(Non-)unitarity of strictly and partially massless fermions on de Sitter space

TL;DR

The paper tackles unitarity of strictly and partially massless fermionic fields on $dS_{D}$ by constructing TT tensor-spinor eigenmodes and linking their one-particle Hilbert spaces to spin$(D,1)$ UIRs. A separation-of-variables approach expresses $dS_{D}$ eigenmodes in terms of Dirac-eigenmodes on $S^{D-1}$, enabling precise identification of spin$(D)$ content and Casimir eigenvalues to test against the Ottoson–Schwarz classification.

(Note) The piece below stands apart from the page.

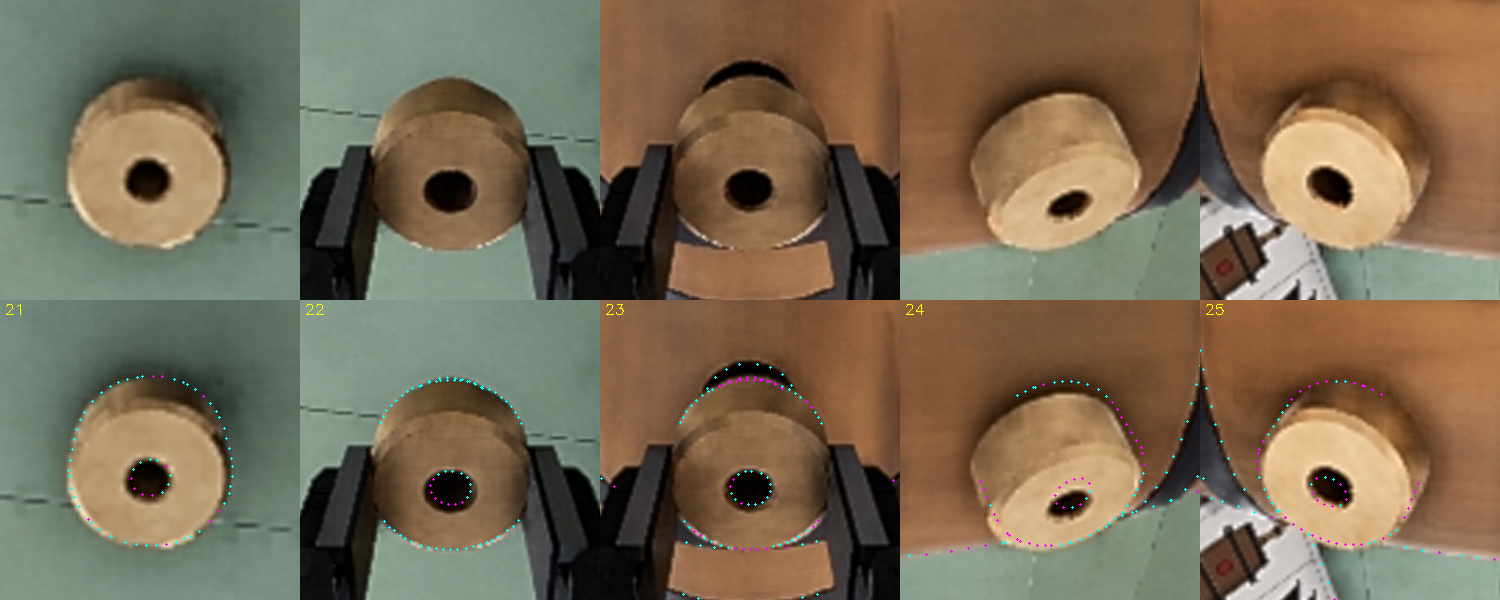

The main finding is that strictly and partially massless fields with spins $s=\tfrac{3}{2},\tfrac{5}{2}$ are non-unitary for $D\neq4$, while in $D=4$ they correspond to Discrete Series UIRs, with a complete dictionary provided for half-odd-integer spins. This work reveals a unique role for four-dimensional de Sitter space in the representation theory of fermionic gauge theories on curved backgrounds and extends Higuchi’s framework to higher-spin fermions on $dS_{D}$.

Abstract

We present the dictionary between the one-particle Hilbert spaces of totally symmetric tensor-spinor fields of spin $s={3}/{2}, {5}/{2}$ with any mass parameter on $D$-dimensional ($D \geq 3$) de Sitter space ($dS_{D}$) and Unitary Irreducible Representations (UIR's) of the de Sitter algebra spin$(D,1)$. Our approach is based on expressing the eigenmodes on global $dS_{D}$ in terms of eigenmodes of the Dirac operator on the ${(D-1)}$-sphere, which provides a natural way to identify the corresponding representations with known UIR's under the decomposition spin$(D,1)$ $\supset$ spin$(D)$. Remarkably, we find that four-dimensional de Sitter space plays a distinguished role in the case of the gauge-invariant theories. In particular, the strictly massless spin-3/2 field, as well as the strictly and partially massless spin-5/2 fields on $dS_{D}$, are not unitary unless $D=4$.